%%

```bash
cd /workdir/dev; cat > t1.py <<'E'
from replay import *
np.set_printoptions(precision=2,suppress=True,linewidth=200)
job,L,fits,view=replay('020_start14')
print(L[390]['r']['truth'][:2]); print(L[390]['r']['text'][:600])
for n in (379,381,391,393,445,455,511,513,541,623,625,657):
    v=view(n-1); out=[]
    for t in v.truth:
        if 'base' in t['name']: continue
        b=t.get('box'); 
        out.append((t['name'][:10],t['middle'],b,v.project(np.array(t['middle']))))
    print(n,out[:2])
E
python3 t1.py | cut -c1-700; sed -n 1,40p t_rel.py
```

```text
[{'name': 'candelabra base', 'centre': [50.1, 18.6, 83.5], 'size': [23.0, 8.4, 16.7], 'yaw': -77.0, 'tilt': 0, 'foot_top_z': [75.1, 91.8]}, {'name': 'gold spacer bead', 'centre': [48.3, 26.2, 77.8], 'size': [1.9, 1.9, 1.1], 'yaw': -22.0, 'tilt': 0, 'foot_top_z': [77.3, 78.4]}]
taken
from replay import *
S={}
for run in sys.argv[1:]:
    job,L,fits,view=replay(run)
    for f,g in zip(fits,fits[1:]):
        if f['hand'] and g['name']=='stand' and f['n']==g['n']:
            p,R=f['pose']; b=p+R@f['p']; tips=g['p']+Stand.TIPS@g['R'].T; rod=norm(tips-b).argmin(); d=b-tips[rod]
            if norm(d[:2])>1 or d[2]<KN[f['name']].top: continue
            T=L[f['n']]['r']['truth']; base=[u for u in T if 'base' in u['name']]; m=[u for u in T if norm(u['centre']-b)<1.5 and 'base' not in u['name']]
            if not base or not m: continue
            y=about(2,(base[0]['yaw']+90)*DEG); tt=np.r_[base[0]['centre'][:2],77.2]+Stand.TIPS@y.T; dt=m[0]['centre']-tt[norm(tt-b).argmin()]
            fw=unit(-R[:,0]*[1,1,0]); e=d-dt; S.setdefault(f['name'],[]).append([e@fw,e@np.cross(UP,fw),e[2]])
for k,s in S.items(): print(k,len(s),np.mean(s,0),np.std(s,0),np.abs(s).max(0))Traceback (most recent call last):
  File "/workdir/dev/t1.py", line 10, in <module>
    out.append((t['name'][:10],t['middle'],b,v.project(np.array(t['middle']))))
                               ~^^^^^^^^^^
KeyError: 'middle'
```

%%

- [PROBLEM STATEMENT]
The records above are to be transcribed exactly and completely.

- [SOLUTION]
```bash
cd /workdir/dev; cat > t1.py <<'E'
from replay import *
np.set_printoptions(precision=2,suppress=True,linewidth=200)
job,L,fits,view=replay('020_start14')
print(L[390]['r']['truth'][:2]); print(L[390]['r']['text'][:600])
for n in (379,381,391,393,445,455,511,513,541,623,625,657):
    v=view(n-1); out=[]
    for t in v.truth:
        if 'base' in t['name']: continue
        b=t.get('box'); 
        out.append((t['name'][:10],t['middle'],b,v.project(np.array(t['middle']))))
    print(n,out[:2])
E
python3 t1.py | cut -c1-700; sed -n 1,40p t_rel.py
```

```text
[{'name': 'candelabra base', 'centre': [50.1, 18.6, 83.5], 'size': [23.0, 8.4, 16.7], 'yaw': -77.0, 'tilt': 0, 'foot_top_z': [75.1, 91.8]}, {'name': 'gold spacer bead', 'centre': [48.3, 26.2, 77.8], 'size': [1.9, 1.9, 1.1], 'yaw': -22.0, 'tilt': 0, 'foot_top_z': [77.3, 78.4]}]
taken
from replay import *
S={}
for run in sys.argv[1:]:
    job,L,fits,view=replay(run)
    for f,g in zip(fits,fits[1:]):
        if f['hand'] and g['name']=='stand' and f['n']==g['n']:
            p,R=f['pose']; b=p+R@f['p']; tips=g['p']+Stand.TIPS@g['R'].T; rod=norm(tips-b).argmin(); d=b-tips[rod]
            if norm(d[:2])>1 or d[2]<KN[f['name']].top: continue
            T=L[f['n']]['r']['truth']; base=[u for u in T if 'base' in u['name']]; m=[u for u in T if norm(u['centre']-b)<1.5 and 'base' not in u['name']]
            if not base or not m: continue
            y=about(2,(base[0]['yaw']+90)*DEG); tt=np.r_[base[0]['centre'][:2],77.2]+Stand.TIPS@y.T; dt=m[0]['centre']-tt[norm(tt-b).argmin()]
            fw=unit(-R[:,0]*[1,1,0]); e=d-dt; S.setdefault(f['name'],[]).append([e@fw,e@np.cross(UP,fw),e[2]])
for k,s in S.items(): print(k,len(s),np.mean(s,0),np.std(s,0),np.abs(s).max(0))Traceback (most recent call last):
  File "/workdir/dev/t1.py", line 10, in <module>
    out.append((t['name'][:10],t['middle'],b,v.project(np.array(t['middle']))))
                               ~^^^^^^^^^^
KeyError: 'middle'
```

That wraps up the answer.